Projections for 2018
The analysis indicates that theoretically the clinic can inflate itself to profitability. However, in practical terms this would not happen because the level at which the hospital inflates its costs would be nullified by the fact that operating expenses are also expected to rise (Pinson, 2008). For example, the cost of services such as the insurance, building lease, travel, education, salaries, and wages are all expected to go up before the year 2018. Inflating costs is only theoretically viable but when it is put into practice, it is reversed by other factors or it leads to loss of business.
The malpractice insurance charge does not have a slight significance on the clinic’s profitability. The new scheme only affects the current calculations if patients who first visit the clinic are then sent to the hospital. However, the benefit is realized by the hospital that does in-patient services but not the clinic that specializes in outpatient care.
Conclusion
Although the numbers indicate that the clinic is a financial liability to the hospital, this is not necessarily the case. First, losing the clinics would result in loss of fees through early termination of existing contracts (Baio & Dawid, 2015). However, using more funds to popularize the clinic might only lead to more expenses for the hospital.
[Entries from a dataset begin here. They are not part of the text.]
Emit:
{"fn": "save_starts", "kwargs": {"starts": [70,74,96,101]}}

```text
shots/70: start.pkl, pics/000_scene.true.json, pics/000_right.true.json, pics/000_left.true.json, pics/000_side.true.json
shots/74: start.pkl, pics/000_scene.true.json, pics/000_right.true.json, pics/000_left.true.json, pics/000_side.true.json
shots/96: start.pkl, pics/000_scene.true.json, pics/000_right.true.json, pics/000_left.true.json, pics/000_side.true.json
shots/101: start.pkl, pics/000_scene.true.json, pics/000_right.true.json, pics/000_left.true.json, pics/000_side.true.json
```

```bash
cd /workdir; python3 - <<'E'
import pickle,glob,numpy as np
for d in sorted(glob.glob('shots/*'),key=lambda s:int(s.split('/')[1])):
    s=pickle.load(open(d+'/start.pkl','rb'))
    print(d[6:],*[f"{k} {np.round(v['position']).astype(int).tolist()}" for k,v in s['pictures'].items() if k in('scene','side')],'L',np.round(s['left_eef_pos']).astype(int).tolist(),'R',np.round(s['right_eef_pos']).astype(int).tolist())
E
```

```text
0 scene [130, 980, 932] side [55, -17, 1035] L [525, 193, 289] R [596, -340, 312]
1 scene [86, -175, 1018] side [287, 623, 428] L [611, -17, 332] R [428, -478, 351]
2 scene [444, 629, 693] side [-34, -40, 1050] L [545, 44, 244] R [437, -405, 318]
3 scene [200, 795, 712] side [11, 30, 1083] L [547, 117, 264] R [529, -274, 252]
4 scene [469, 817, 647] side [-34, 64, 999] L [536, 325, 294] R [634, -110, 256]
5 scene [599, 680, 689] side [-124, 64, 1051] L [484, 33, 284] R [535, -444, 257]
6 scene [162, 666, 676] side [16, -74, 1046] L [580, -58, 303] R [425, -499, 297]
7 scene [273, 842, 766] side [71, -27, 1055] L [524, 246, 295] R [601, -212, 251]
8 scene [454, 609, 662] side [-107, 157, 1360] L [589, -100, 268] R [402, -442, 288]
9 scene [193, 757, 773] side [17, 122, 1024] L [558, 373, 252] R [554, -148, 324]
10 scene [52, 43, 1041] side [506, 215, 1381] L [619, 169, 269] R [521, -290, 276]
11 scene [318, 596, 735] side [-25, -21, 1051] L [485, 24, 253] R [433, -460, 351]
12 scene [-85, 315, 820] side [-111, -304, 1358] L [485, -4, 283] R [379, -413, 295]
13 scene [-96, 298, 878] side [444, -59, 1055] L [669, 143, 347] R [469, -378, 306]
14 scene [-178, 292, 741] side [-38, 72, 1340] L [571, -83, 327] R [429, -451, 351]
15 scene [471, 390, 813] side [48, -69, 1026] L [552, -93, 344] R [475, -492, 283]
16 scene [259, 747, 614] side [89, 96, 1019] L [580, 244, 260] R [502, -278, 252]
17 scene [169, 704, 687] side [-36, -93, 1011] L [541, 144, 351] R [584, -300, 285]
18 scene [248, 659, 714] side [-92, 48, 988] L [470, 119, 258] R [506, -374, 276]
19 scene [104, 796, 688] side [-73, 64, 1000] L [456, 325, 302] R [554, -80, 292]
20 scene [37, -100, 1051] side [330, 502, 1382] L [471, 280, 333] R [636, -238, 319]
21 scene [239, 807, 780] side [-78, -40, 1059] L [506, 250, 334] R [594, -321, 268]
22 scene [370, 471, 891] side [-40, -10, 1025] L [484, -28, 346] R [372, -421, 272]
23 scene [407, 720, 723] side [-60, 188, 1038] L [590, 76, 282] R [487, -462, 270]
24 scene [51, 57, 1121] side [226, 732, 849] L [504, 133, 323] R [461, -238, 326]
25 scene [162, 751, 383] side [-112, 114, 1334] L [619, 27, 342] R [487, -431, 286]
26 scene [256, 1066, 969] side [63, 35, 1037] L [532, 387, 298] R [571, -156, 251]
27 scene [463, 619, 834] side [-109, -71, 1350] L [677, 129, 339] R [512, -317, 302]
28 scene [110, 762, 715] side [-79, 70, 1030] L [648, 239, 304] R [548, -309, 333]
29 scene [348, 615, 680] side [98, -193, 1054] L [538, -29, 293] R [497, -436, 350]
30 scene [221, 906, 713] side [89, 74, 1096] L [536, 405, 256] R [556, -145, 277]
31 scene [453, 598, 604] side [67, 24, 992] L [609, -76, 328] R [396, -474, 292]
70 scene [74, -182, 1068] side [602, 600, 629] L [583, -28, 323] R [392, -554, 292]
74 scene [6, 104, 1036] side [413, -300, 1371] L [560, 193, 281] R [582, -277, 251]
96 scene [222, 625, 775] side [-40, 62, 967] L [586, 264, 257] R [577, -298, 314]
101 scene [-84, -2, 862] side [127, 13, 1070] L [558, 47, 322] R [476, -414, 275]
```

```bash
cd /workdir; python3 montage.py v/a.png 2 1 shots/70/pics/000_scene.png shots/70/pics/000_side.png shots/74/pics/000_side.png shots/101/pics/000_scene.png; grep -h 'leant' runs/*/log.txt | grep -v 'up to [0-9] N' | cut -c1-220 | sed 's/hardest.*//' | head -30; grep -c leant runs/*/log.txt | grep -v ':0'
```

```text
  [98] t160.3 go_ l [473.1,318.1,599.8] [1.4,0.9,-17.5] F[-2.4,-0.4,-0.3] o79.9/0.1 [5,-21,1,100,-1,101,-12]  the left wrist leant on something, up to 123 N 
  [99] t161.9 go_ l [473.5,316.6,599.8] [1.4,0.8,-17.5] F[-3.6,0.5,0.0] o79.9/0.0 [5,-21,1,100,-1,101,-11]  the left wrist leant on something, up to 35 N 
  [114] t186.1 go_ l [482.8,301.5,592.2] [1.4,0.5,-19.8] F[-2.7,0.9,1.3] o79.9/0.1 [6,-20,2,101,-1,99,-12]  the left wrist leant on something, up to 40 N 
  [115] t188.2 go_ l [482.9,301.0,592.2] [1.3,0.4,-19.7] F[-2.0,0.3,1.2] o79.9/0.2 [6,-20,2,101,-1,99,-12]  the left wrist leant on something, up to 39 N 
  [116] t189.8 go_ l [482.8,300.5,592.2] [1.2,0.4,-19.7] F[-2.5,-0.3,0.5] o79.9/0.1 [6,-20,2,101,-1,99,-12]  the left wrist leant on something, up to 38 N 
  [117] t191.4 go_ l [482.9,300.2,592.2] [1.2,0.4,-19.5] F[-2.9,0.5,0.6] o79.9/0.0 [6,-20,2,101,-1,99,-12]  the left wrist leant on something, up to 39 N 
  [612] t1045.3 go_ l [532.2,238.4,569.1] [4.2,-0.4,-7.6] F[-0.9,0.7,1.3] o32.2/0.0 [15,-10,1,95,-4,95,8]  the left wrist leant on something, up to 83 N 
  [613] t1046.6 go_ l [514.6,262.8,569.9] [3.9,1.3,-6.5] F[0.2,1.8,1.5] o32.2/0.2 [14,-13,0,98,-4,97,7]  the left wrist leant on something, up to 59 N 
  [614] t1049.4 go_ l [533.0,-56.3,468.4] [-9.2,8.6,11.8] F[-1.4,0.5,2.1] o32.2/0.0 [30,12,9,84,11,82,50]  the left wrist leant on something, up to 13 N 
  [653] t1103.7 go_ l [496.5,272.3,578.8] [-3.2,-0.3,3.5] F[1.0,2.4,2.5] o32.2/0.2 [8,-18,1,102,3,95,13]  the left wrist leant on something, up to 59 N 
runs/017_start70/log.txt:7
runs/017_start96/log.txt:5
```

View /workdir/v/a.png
However, the hospital only requires an additional six patients per day. This deficit might already b covered by the amount of money that the main hospital earns from referrals and recommendations from Better Care Clinic.
Recommendations
The clinic is operating under unique circumstances and the decision about its future is tricky (Tsorakidis, 2011). For instance, the clinic only requires seven additional patients per day for it to break even. However, embarking on a marketing plan to add the number of daily visits is more likely to lead to a loss for the company. Therefore, it is important for both the hospital and the clinic to operate symbiotically whereby each institution markets and benefits the other directly. For example, the facilities can enlist the use of referrals involving patients and doctors. Closing down the clinic only leads to direct losses for the clinic and indirect shortcomings for the hospital.
References
Baio, G., & Dawid, A. P. (2015). Probabilistic sensitivity analysis in health economics. Statistical Methods in Medical Research, 24(6), 615-634.
Gapenski, C. (2013). Fundamental of healthcare finance (2nd ed.). Chicago, IL: Health Administration Press.
Pinson, L. (2008). Anatomy of a business plan: A step-by-step guide to building a business and securing your company’s future. Tustin, CA: Out of your Mind and Into the Marketplace.
Tsorakidis, N. (2011). Break-even analysis. New York, NY: Bookboon.